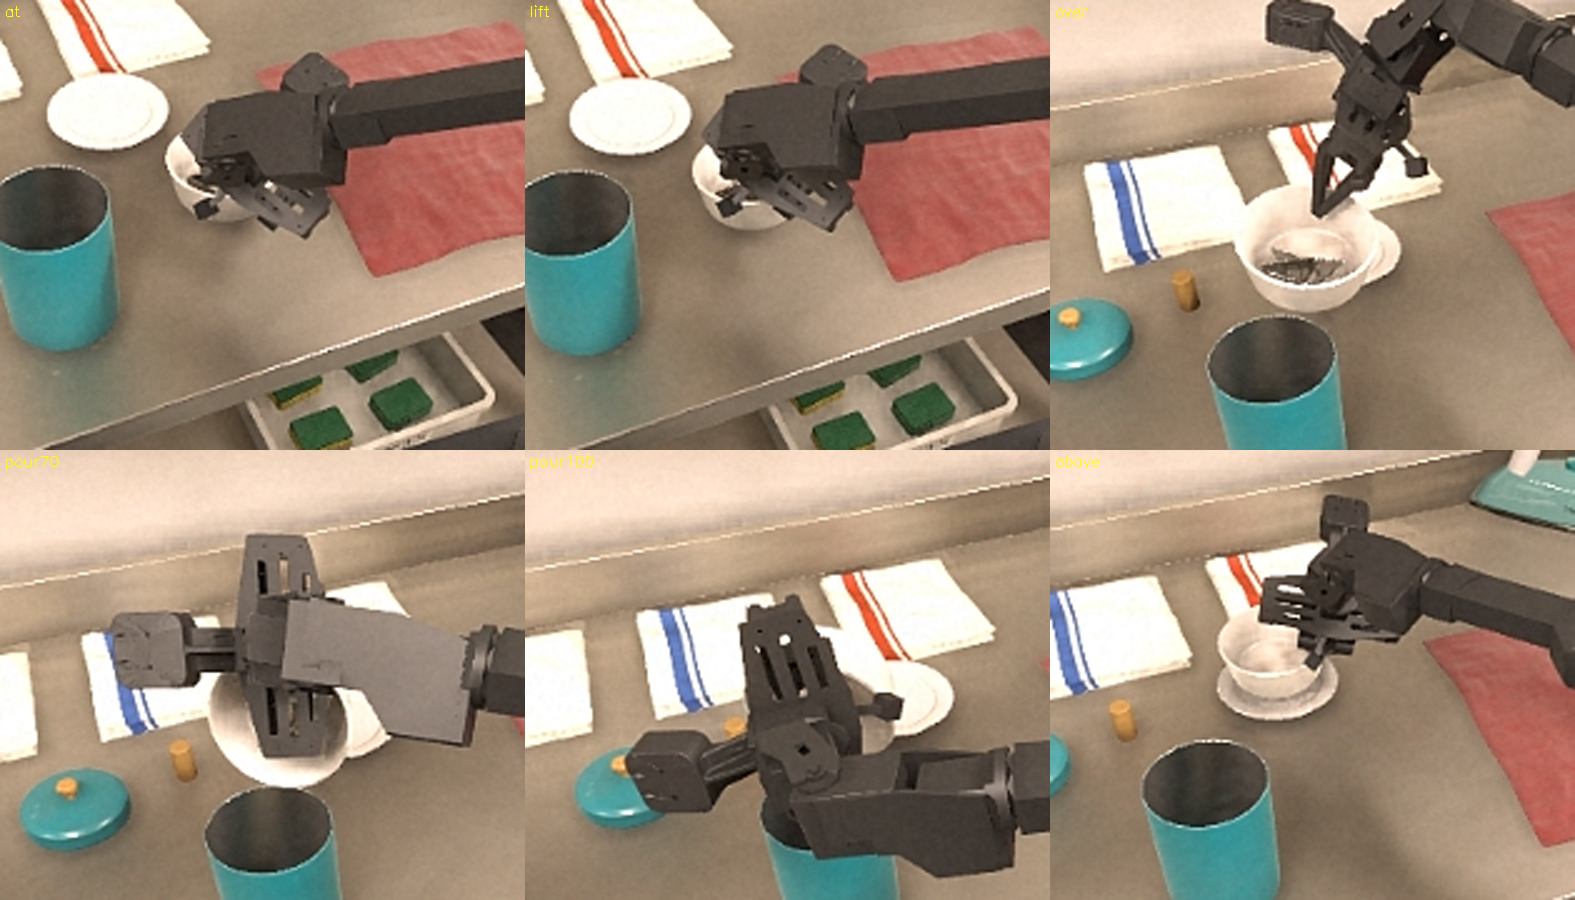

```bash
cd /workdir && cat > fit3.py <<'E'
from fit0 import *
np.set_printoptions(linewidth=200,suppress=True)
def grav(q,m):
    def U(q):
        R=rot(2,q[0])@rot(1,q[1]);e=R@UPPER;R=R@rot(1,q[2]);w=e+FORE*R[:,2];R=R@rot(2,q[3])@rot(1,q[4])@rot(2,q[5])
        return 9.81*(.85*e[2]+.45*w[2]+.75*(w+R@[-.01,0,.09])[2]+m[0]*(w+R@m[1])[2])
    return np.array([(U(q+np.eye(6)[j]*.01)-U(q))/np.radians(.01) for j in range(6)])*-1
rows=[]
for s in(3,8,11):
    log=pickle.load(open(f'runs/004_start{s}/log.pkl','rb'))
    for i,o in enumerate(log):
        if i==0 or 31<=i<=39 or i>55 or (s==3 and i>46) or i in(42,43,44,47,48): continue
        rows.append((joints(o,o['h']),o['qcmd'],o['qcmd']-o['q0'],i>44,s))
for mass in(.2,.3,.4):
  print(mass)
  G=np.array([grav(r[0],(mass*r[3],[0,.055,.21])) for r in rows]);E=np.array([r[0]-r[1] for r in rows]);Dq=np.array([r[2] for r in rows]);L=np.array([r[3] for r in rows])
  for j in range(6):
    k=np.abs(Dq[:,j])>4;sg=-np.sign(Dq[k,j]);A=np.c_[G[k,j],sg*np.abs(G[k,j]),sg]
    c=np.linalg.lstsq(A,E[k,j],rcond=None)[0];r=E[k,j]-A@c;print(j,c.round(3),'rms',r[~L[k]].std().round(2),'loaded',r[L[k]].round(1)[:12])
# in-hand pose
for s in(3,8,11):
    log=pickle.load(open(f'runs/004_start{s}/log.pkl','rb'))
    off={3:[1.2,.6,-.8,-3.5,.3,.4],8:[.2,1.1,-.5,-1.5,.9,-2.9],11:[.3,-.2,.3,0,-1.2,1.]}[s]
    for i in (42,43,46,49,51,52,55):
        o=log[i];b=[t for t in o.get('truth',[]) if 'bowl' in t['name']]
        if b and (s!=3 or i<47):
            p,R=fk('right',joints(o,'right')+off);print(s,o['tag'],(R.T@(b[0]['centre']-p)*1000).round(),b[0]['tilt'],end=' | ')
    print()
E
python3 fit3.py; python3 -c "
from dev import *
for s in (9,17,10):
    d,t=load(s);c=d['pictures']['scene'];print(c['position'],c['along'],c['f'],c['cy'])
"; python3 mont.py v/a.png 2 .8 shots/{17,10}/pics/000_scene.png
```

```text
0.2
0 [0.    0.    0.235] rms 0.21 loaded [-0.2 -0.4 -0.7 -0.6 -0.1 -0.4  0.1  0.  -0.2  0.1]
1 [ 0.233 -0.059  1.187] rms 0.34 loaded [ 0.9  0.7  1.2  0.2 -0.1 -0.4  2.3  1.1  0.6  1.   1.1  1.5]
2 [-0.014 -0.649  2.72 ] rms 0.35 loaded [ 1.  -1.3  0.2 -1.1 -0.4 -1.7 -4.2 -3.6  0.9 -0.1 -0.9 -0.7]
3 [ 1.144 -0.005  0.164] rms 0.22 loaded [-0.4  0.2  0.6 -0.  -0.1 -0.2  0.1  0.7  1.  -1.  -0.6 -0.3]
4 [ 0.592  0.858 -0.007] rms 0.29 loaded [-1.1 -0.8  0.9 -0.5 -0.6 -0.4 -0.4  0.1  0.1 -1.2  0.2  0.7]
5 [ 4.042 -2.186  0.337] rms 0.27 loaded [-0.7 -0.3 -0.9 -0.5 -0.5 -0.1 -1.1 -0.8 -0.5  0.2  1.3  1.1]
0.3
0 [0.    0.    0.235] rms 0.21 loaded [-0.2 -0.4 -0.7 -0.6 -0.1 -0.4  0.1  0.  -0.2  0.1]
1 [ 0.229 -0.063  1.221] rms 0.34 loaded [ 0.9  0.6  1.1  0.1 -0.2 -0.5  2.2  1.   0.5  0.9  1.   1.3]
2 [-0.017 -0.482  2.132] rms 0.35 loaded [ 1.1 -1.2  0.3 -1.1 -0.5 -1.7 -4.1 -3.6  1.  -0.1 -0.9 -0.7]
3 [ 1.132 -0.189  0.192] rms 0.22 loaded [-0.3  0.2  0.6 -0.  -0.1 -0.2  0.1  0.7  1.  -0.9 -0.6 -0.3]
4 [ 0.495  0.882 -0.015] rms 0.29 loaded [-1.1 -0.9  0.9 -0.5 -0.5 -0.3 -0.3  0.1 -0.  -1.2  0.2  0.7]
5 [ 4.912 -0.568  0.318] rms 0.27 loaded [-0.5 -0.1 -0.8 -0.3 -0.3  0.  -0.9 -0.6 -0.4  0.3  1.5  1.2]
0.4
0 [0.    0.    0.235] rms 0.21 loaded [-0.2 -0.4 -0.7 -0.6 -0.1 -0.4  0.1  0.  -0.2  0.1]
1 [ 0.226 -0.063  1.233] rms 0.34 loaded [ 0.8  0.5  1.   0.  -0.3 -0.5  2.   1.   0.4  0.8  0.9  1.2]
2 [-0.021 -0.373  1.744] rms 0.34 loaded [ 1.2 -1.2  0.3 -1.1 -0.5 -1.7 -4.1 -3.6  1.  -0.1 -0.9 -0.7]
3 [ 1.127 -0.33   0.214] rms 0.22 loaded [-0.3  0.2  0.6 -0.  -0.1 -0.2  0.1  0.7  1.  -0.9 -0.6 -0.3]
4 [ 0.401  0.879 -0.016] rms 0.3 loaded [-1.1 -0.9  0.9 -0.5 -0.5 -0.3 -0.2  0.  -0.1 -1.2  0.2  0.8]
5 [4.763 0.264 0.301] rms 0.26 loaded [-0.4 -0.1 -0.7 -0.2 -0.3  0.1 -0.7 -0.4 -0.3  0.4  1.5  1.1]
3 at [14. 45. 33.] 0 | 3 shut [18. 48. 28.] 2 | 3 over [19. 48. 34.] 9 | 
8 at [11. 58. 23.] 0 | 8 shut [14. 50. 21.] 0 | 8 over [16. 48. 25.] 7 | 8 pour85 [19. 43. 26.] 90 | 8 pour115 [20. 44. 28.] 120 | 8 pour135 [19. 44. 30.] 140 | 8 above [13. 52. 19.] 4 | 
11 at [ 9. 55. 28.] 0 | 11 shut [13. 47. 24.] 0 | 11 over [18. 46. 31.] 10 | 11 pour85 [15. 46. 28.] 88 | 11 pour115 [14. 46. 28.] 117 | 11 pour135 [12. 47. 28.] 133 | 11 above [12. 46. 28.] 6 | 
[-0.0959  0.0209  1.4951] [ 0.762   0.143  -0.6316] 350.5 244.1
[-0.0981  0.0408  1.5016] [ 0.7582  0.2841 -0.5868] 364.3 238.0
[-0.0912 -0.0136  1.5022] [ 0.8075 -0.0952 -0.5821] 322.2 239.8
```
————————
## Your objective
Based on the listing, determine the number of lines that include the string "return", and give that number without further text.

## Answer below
2